最後に、今日の物語に出てきた大切な言葉たちを、改めて解説します。

  • 新NISA
    2024年から始まった新しい「少額投資非課税制度」の愛称です。通常、株や投資信託で得た利益には約20%の税金がかかりますが、NISA口座という専用の口座内での取引で得た利益には、税金がかかりません。年間で投資できる上限額が設けられており、「つみたて投資枠(年間120万円)」と「成長投資枠(年間240万円)」の2種類があります。
  • 積立投資(つみたてとうし)
    毎月1日、毎週月曜日など、あらかじめ決めたタイミングで、決まった金額分の金融商品を自動的に買い付けていく投資手法です。
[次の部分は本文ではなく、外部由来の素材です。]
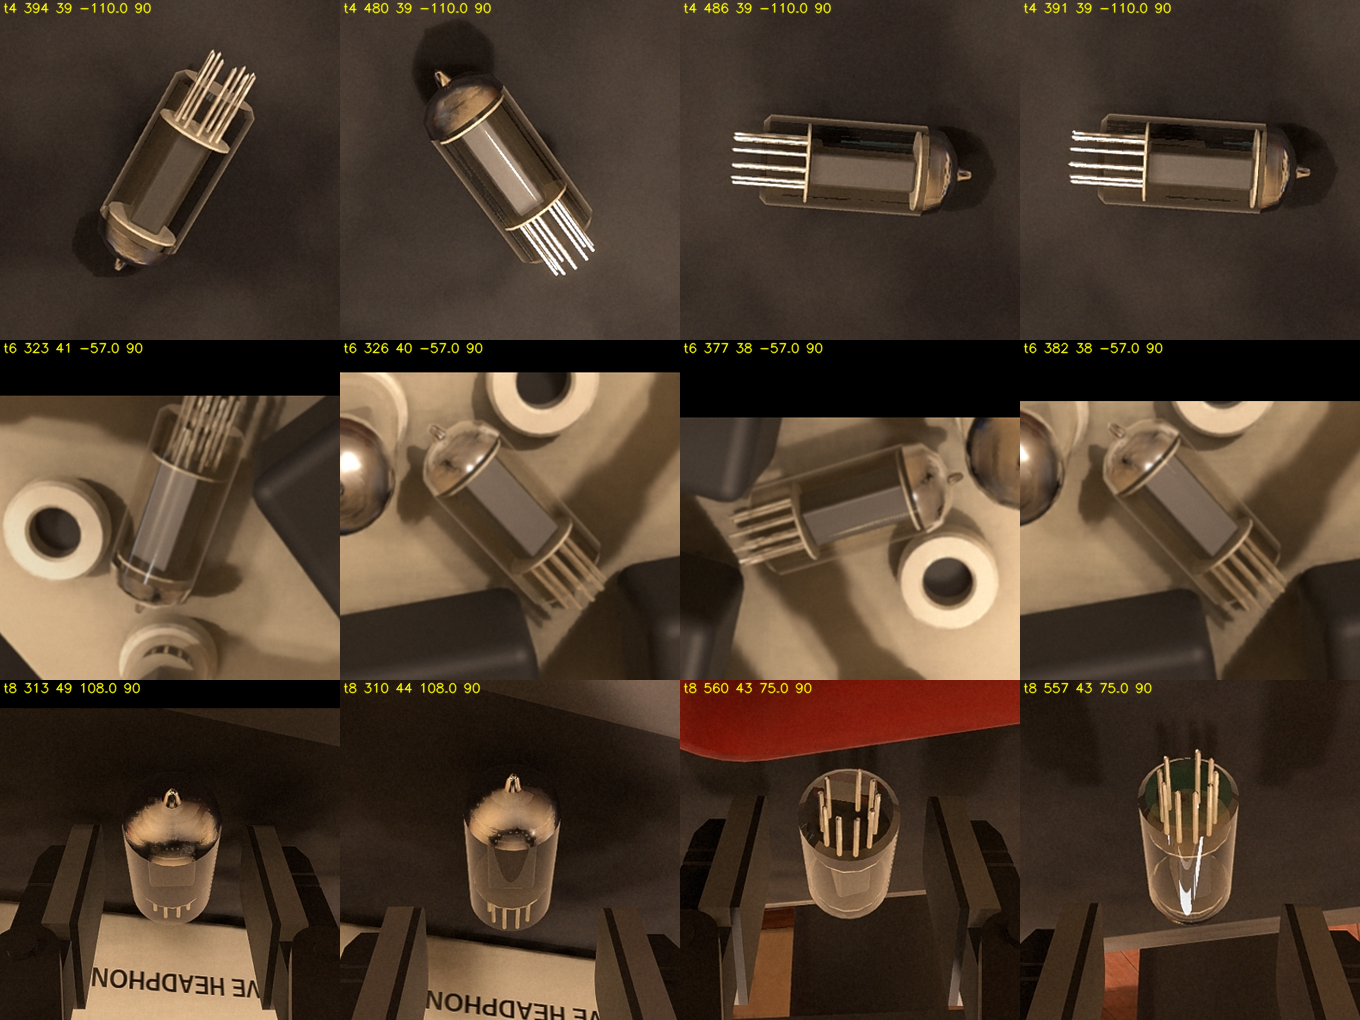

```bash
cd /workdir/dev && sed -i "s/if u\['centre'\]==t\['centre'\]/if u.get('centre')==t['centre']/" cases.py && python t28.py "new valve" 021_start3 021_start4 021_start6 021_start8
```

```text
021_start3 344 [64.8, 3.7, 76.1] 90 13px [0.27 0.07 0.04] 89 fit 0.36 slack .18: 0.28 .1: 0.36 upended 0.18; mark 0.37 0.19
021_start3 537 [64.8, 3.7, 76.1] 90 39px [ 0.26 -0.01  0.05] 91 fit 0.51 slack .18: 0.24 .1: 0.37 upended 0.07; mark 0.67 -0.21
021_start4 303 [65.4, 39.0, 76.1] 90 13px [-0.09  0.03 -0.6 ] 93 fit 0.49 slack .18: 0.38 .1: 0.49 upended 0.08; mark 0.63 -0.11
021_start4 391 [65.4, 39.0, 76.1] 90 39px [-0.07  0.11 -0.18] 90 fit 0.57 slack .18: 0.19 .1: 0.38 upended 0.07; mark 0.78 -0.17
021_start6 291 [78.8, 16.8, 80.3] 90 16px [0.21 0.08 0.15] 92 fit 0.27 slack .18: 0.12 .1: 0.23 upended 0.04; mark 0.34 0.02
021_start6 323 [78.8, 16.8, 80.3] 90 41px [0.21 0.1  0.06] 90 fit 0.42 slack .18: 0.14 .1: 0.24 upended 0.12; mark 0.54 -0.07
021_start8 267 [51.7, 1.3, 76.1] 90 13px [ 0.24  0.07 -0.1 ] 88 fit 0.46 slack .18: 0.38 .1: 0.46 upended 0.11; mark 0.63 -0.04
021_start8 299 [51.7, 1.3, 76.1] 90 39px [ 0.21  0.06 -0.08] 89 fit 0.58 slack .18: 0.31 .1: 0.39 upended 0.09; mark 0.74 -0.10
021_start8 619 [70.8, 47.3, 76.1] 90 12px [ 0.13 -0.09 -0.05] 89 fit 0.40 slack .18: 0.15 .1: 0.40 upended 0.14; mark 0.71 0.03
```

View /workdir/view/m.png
少額から始められ、購入のタイミングを悩む必要がないため、特に投資初心者の方におすすめの方法です。
  • ドルコスト平均法
    積立投資のように、定期的に一定金額で金融商品を購入し続けることで、価格が高い時には少なく、安い時には多く購入することになり、結果的に平均購入単価を抑える効果が期待できる手法です。価格変動リスクを時間的に分散させる効果があります。
  • 複利(ふくり)
    投資で得た利益を元本にプラスして再投資し、その合計額に対してさらに利益が生まれる仕組みのことです。「利息が利息を生む」とも表現され、投資期間が長くなるほど雪だるま式に資産が増えていく効果が期待できます。
  • 投資信託(とうししんたく)
    多くの投資家から集めた資金を、運用の専門家(ファンドマネージャー)が株式や債券など様々な資産に分散して投資・運用する金融商品です。1つの投資信託を買うだけで、数十〜数千の企業に分散投資するのと同じ効果が得られるため、初心者でも手軽にリスクを抑えた運用を始めることができます。物語でてち王が触れた「全世界」や「米国(S&P500など)」の株価指数に連動するインデックスファンドが人気です。